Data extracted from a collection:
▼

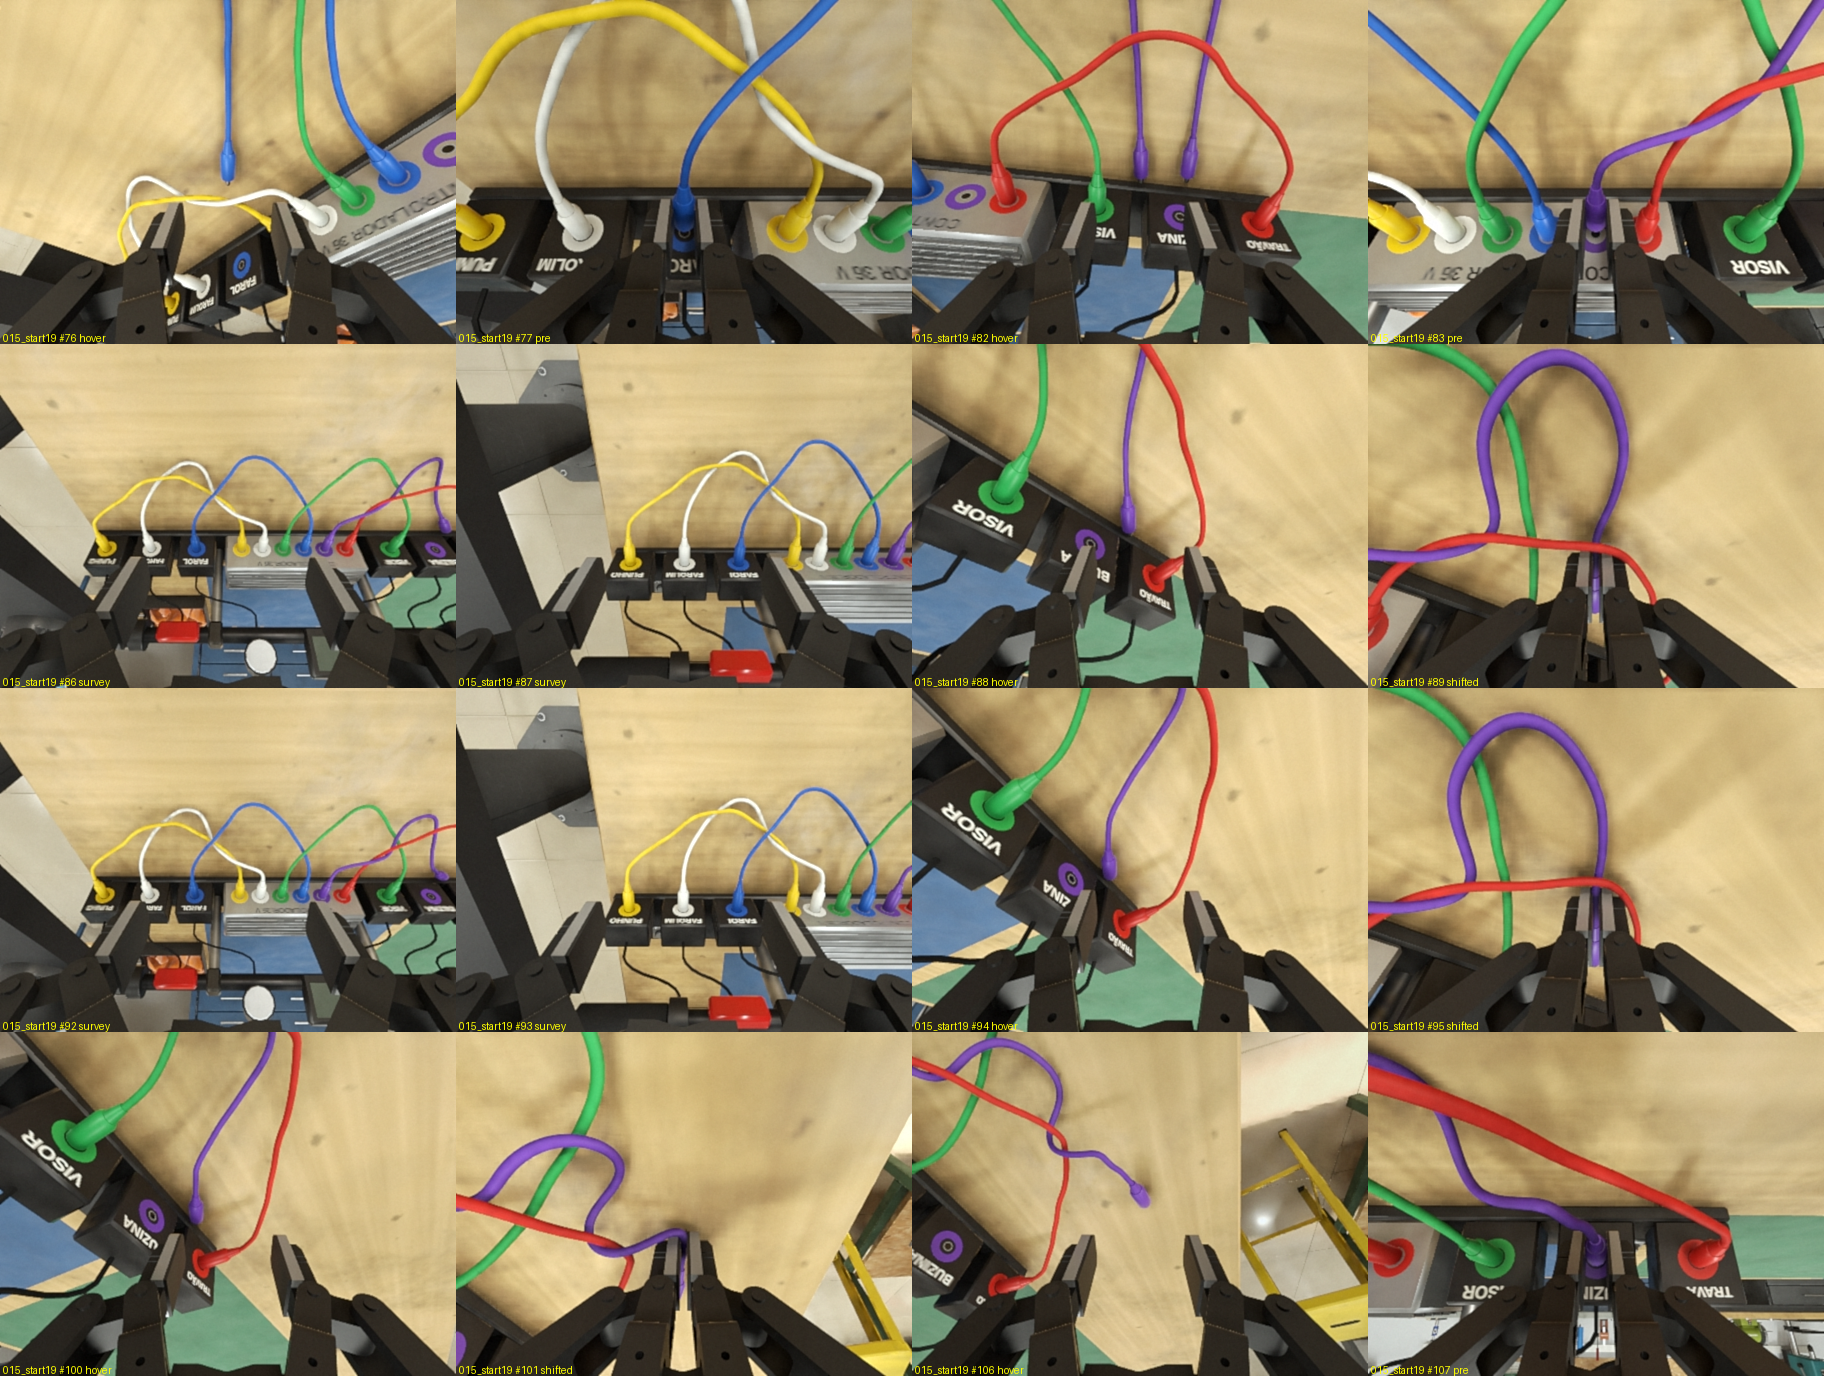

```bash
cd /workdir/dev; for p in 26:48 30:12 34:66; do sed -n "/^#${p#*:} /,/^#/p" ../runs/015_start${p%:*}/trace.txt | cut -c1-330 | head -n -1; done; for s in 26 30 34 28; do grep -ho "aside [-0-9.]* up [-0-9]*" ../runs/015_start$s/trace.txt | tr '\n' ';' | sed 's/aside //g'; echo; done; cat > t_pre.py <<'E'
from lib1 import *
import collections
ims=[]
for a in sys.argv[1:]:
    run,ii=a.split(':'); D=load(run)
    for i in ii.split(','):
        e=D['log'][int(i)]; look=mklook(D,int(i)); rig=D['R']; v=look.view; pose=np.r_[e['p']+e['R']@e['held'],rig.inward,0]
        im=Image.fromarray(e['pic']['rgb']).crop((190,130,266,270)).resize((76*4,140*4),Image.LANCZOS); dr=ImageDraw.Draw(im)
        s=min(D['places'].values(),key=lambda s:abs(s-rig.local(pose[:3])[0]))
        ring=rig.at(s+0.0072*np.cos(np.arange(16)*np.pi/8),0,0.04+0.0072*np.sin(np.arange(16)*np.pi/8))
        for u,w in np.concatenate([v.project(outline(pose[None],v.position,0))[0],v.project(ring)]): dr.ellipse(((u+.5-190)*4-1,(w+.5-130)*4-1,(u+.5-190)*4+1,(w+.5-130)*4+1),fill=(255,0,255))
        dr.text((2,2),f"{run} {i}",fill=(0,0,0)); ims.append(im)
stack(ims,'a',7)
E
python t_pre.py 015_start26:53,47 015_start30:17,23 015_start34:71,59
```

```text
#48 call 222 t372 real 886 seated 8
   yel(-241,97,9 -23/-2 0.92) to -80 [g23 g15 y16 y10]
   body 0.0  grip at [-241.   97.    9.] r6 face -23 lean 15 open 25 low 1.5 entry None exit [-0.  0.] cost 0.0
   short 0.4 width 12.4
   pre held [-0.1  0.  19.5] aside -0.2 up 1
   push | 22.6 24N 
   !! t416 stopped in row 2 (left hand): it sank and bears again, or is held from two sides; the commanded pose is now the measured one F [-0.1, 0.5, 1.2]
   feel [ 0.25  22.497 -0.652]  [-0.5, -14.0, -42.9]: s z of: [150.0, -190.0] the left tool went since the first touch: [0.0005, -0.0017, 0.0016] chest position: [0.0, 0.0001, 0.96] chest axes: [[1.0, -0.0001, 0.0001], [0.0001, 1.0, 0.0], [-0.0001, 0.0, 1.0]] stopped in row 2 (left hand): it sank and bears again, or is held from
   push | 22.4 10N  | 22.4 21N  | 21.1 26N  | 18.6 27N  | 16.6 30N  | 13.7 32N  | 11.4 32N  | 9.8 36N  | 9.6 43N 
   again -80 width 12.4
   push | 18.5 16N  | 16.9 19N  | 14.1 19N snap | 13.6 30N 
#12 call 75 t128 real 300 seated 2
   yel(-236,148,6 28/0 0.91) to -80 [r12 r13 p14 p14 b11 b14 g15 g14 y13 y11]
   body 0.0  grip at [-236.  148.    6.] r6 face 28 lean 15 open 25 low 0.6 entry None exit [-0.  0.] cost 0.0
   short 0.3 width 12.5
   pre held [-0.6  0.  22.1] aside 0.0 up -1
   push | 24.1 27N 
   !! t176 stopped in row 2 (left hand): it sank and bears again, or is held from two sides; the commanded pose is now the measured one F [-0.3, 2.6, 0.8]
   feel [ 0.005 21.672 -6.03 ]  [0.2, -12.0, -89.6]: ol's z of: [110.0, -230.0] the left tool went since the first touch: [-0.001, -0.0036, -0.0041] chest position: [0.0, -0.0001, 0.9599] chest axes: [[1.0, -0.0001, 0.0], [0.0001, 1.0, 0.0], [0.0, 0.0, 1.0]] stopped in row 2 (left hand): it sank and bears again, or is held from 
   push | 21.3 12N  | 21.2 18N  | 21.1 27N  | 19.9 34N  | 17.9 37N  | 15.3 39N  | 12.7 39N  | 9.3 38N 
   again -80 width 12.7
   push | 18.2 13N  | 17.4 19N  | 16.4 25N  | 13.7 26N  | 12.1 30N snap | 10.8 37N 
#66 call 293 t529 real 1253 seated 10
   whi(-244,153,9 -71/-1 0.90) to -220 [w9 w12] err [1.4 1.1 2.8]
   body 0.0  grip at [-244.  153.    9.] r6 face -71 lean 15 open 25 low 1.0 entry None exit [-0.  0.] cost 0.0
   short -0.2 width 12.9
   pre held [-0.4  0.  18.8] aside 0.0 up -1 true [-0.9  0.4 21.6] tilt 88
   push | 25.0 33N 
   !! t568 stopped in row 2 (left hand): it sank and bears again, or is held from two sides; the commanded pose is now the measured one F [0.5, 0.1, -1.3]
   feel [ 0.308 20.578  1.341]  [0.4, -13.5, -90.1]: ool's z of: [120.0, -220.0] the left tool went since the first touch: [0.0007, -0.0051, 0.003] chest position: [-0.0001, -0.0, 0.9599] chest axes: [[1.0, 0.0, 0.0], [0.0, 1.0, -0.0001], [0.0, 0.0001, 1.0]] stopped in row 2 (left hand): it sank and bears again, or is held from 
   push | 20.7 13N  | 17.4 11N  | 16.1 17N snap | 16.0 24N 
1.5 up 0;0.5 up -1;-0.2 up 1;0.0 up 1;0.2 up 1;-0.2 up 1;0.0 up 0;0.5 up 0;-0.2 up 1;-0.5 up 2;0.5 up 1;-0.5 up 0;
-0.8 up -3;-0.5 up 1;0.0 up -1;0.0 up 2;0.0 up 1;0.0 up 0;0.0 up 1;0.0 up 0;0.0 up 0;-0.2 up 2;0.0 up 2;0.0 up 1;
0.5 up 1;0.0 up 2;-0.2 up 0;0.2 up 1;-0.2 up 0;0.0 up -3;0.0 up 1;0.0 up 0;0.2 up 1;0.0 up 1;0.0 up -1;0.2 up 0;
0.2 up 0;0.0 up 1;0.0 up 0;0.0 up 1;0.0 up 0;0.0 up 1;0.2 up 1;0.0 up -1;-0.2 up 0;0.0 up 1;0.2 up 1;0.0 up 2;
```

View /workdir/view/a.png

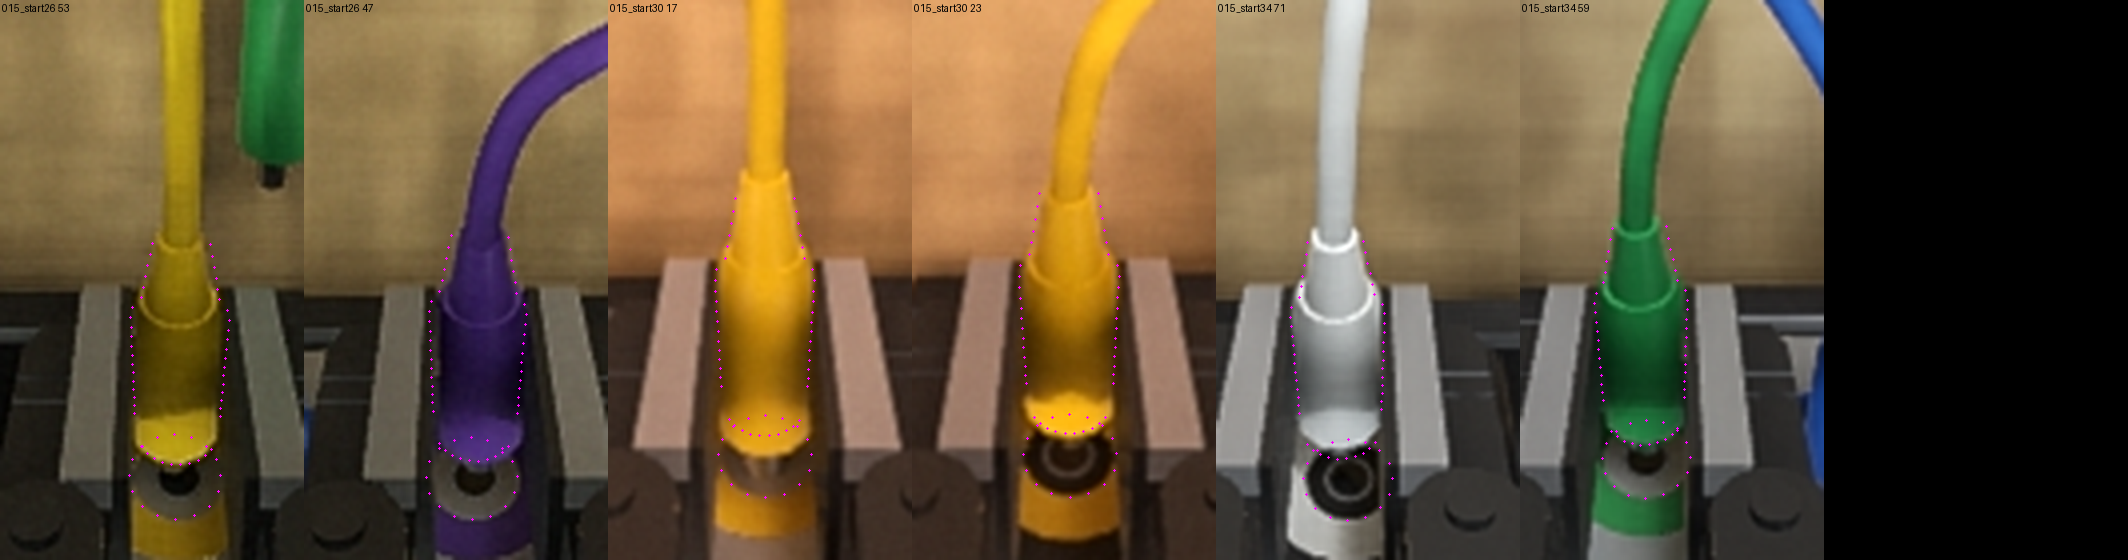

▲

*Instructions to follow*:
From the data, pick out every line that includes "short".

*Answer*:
   short 0.4 width 12.4
   short 0.3 width 12.5
   short -0.2 width 12.9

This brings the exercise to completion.